Candidate au no 14, Sheila Bappoo est élue en 1983, puis réélue en 1987 et 1991 au no 16. Par la suite, elle quitte le MSM avec Rama Sithanen, Alain Laridon, Ramduth Jaddoo et Michael Glover pour fonder le RPR. Elle explique : « Après la défaite du MSM en 1995, malgré de bons résultats économiques, le parti a dérivé. Il refusait les réformes et certains propos à connotation communautaire ont été très mal perçus. On nous a clairement dit que si on n’était pas d’accord, on pouvait partir ».

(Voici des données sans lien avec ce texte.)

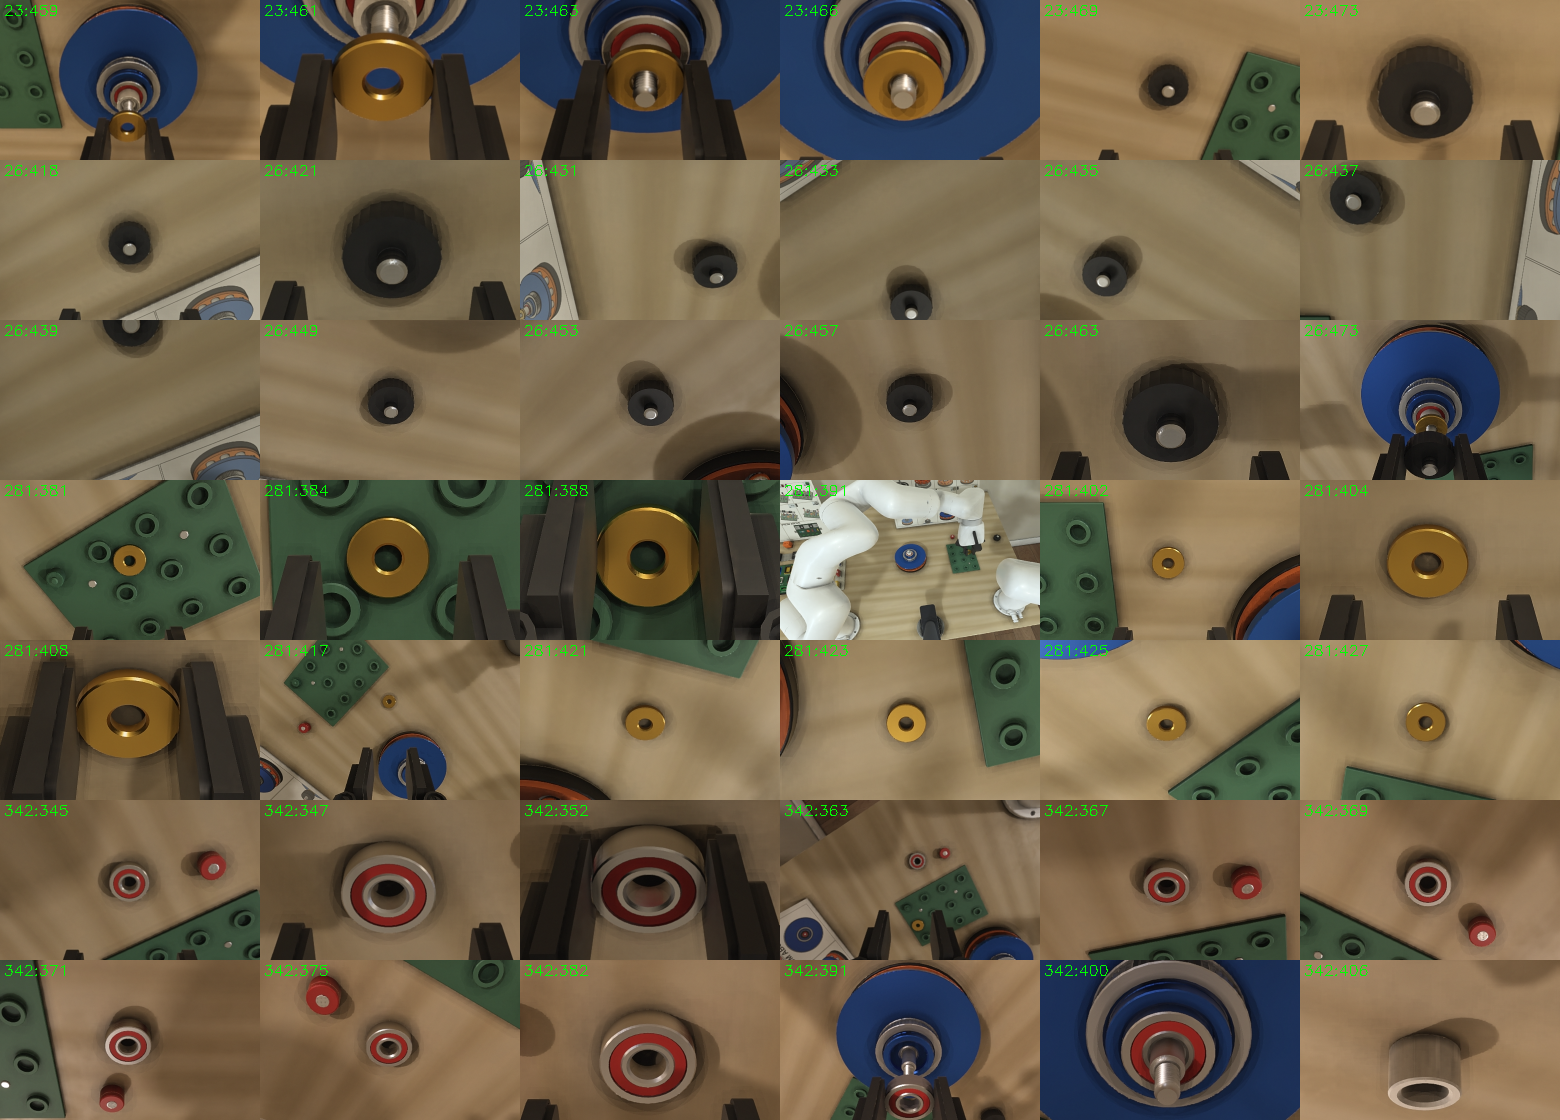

Le RPR, qu’elle dirige, reste actif sur le terrain, au point que Navin Ramgoolam leur demande un coup de main. Lors de la partielle au no 20 opposant Xavier-Luc Duval à Françoise Labelle, le soutien du RPR permet l’élection du leader des Bleus. En remerciement, le PTr propose une alliance avant les législatives de 2000. Le RPR est alors dissous et intégré au PTr. Aux élections de 2005, Sheila Bappoo se présente sous la bannière du PTr au no 16 où elle est élue en tête de liste. En 2010, elle est de nouveau élue au no 16 et retrouve son poste de ministre.
Dans sa jeunesse, Sheila a été Girl Guide sous la direction de Miss Thomas. Elle est restée fidèle à sa ville de cœur, Beau-Bassin, qu’elle n’a jamais quittée.